Essendo una specie autoctona, ha il vantaggio di non essere soggetto alle limitazioni normative che tuttora frenano un impiego ad ampio raggio della vespa samurai, altro grande antagonista della cimice. Tra i noccioleti dell’agriturismo Tetto Garrone di Roata Rossi, questa mattina, Coldiretti ha organizzato un rilascio dimostrativo. Un’occasione per fare il punto sullo stato della lotta biologica, dopo che nelle ultime tre settimane sono stati rilasciati 72mila insetti antagonisti nei campi e nei frutteti.
La premessa è che la cimice asiatica, come ben sanno gli agricoltori, ha rappresentato un’autentica catastrofe. “Dal 2016 - spiega Martinengo - parliamo di milioni di euro di danni: un tempo nella corilicoltura si stimava un 4% di colture rovinate al massimo, ora si arriva al 90%”. Le nocciole sono tra le più colpite, ma l’insetto è in grado di attaccare più di 200 specie vegetali ed è molto prolifico: “Non c’è differenza tra maschi e femmine, né tra l’esemplare giovane e quello adulto, che sviluppa le ali”. Si sono registrati danni ingenti, oltre che nel comparto della frutta a guscio, in quello cerealicolo, nella coltivazione di frutta (melo, pero, albicocco, susino, pesco) e di ortaggi, nelle piante ornamentali e nel settore forestale. Sono cimici che d’estate attaccano le colture, mentre in autunno e inverno vanno a svernare nelle case, provocando disagi anche alle popolazioni.
“La lotta chimica non è risolutiva, perché l’insetto si sposta molto veloce: abbiamo di fronte un vero e proprio ‘carro armato’” chiarisce ancora Martinengo. Per questo si è arrivati a sviluppare una lotta biologica che rappresenta la più estesa operazione di questo tipo a livello italiano. Grazie alla collaborazione tra la Disafa dell’università di Torino, il settore fitosanitario regionale e i tecnici di Coldiretti, con il finanziamento della Camera di Commercio di Cuneo, dal 2019 si è iniziato il rilascio dell’Anastatus bifasciatus: i comuni interessati all’inizio erano solo una decina, concentrati nell’alta Langa, terra della nocciola per eccellenza. Oggi sono 37 e le aziende coinvolte arrivano 76. Abbandonare gli insettidici è stata una scommessa, ma ha pagato: negli areali più colpiti, quelli dove anni fa la percentuale di danni causati dalle cimici aveva raggiunto il 90%, si è scesi fino al 4%, a livelli assimilabili a quelli pre-emergenza.

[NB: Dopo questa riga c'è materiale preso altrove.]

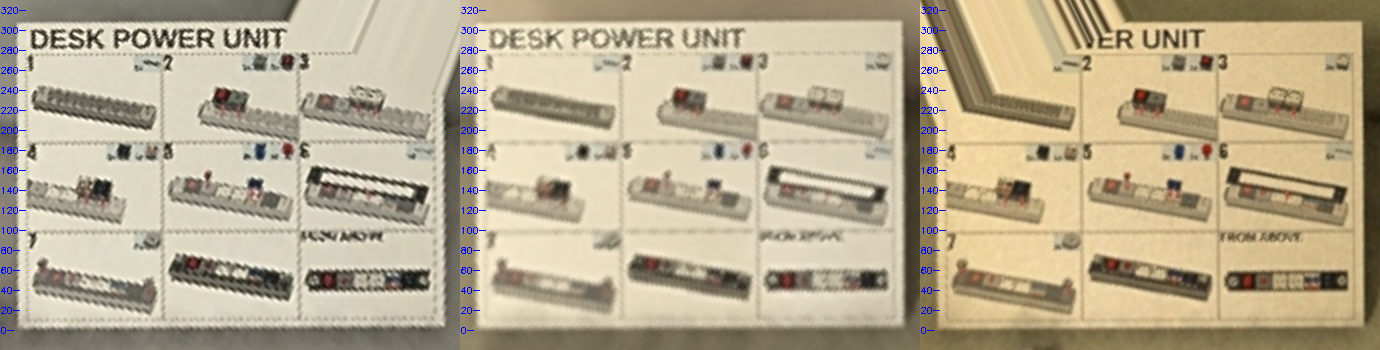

Il paradosso, spiega la professoressa Luciana Tavella del dipartimento di scienze agrarie di Torino, è che nel Paese di origine, la Cina, la cimice marmorata non causa problemi. Lì agiscono i suoi limitatori biologici, ma dal 2003 la legge italiana vieta di introdurre organismi esotici, perché se ne temono i contraccolpi negativi: “Nel 2019 la normativa si è sbloccata. Ora l’introduzione può essere consentita, se si attua un piano a livello nazionale e si dimostra con studi preventivi che la specie non causa problemi”. È quanto accaduto con la vespa samurai, che tuttavia non è soggetta alla libera vendita: “L’Anastatus è già presente, lo scopo è aumentarne la presenza in tempi e nei luoghi in cui ce n’è più bisogno” dice Stefano Foschi, supervisor della CBC Biogard, ovvero l’unica biofabbrica italiana che “produce” questi insetti.
“Si fatica a proporre un parassitoide alla singola azienda - continua - se appare come una goccia nel mare: con altri insetti lo facevamo, ma lavorare sulle aziende, nel caso della cimice asiatica, sarebbe quasi uno spreco di soldi. Coldiretti ha il merito di aver costruito un progetto ampio a livello territoriale. Il problema, però, riguarda anche altre cimici e altre zone, molto più indietro di Cuneo nel contrasto”.